Occupation of new terminals is intermittent: it is not smooth and seamless. This, combined with the fact that the construction of terminals takes many years and that the economic situation is difficult to predict, is part and parcel of how a market develops. This is not unique to ECT. The same goes for RWG and APMT, and for all companies within and outside the port.

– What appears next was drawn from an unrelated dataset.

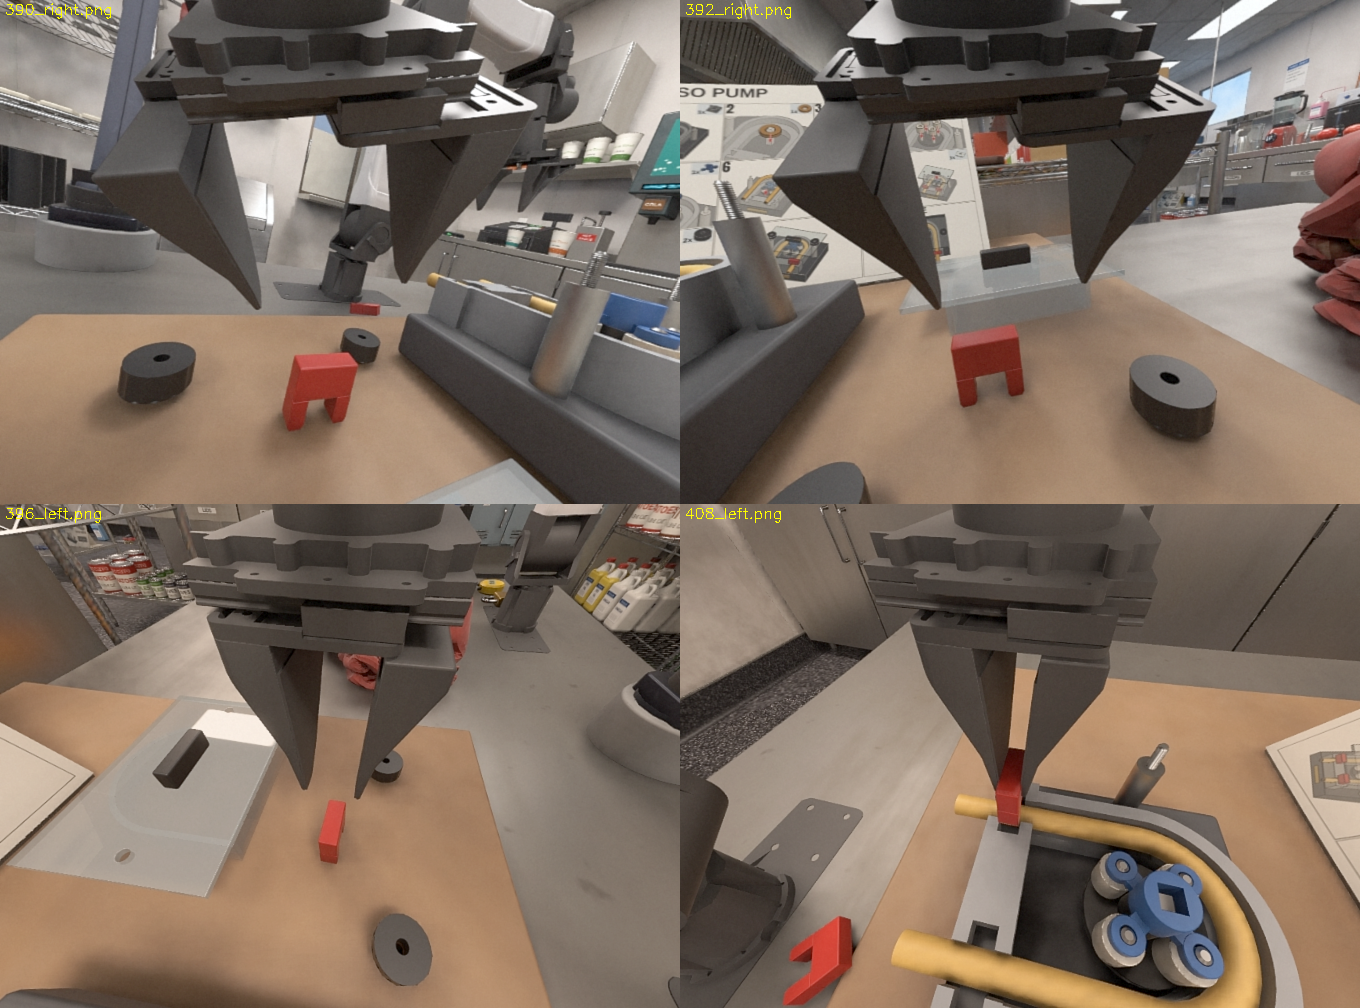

Changes in the container sector
The container market is changing. Increasingly, shipping companies want to participate in terminals. This is also attractive for stevedores, because in this way they can be certain of cargo. Combinations of stevedores and shipping companies are active in Le Havre, Antwerp and Bremerhaven. ECT is also doing this itself at the Euromaxterminal, a joint venture between ECT and four shipping companies. Far-reaching agreements have also been made with Evergreen for the ECT Delta terminal. Nothing is stopping ECT from making cooperative agreements with still more shipping companies. The position in which ECT finds itself is, to a large extent, the consequence of the company's own decisions. ECT was free to participate, in combination with other shipping companies or not, in the open procedure for the issue of the terminal on Maasvlakte 2, which will now be used by RWG.
Research
The Port Authority is conducting research into the development of and demand for container handling capacity in North West Europe and what this means for Rotterdam. This research, conducted by McKinsey, is now complete and will be presented to shareholders and policy makers from central and regional government next week. The outcome indicates that the choice that the Port Authority made 5 years ago with the issue of terminals on Maasvlakte 2 was a good one. In the coming years the Port Authority will look carefully at how the container sector develops, as it in fact does with each sector in the port.
The Port Authority does this because, separate from economic developments, entirely different developments could occur that influence logistic patterns in the container sector; the consolidation of market parties, for instance. In the media there are reports about cooperation between, for example, the shipping companies MSC and CMA CGM. Just like the development of the economy, these can have huge consequences for container transhipment.
Separation of lawsuit - other areas
One of the first questions that the Port Authority posed when this claim was put forward was: what does the start of this lawsuit mean for its intensive cooperative relationship with ECT? The Port Authority has made the express decision to isolate this dispute, to leave it with the lawyers and to let it run its course. This is because this case should not interfere with the development of the container sector and of the port. The Port Authority works well together with ECT in all areas to make the port and logistic processes still more efficient. The Port Authority hopes and trusts that this legal dispute will not lead to any stagnation in progress in these areas.